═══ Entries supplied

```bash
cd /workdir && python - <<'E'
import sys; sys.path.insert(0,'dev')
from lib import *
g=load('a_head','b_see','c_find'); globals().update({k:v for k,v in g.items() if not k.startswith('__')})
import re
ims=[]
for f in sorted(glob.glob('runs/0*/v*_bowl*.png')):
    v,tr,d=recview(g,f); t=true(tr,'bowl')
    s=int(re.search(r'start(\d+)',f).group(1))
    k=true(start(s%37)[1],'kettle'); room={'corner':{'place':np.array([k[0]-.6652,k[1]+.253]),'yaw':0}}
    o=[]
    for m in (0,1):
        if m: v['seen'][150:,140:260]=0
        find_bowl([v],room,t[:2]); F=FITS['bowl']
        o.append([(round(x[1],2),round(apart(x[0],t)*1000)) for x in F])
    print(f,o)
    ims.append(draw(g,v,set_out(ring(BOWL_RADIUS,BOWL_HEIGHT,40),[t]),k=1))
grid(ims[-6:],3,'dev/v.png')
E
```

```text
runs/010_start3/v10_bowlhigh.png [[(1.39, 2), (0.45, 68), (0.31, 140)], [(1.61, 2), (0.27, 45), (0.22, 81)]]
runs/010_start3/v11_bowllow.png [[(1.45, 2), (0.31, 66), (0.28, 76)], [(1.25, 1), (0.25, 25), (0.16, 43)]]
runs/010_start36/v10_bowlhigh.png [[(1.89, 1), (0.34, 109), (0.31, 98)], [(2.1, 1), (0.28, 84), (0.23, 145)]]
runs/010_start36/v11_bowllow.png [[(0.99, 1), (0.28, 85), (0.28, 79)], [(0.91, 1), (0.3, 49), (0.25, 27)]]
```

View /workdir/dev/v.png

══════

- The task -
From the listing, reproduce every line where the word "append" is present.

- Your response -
        o.append([(round(x[1],2),round(apart(x[0],t)*1000)) for x in F])
    ims.append(draw(g,v,set_out(ring(BOWL_RADIUS,BOWL_HEIGHT,40),[t]),k=1))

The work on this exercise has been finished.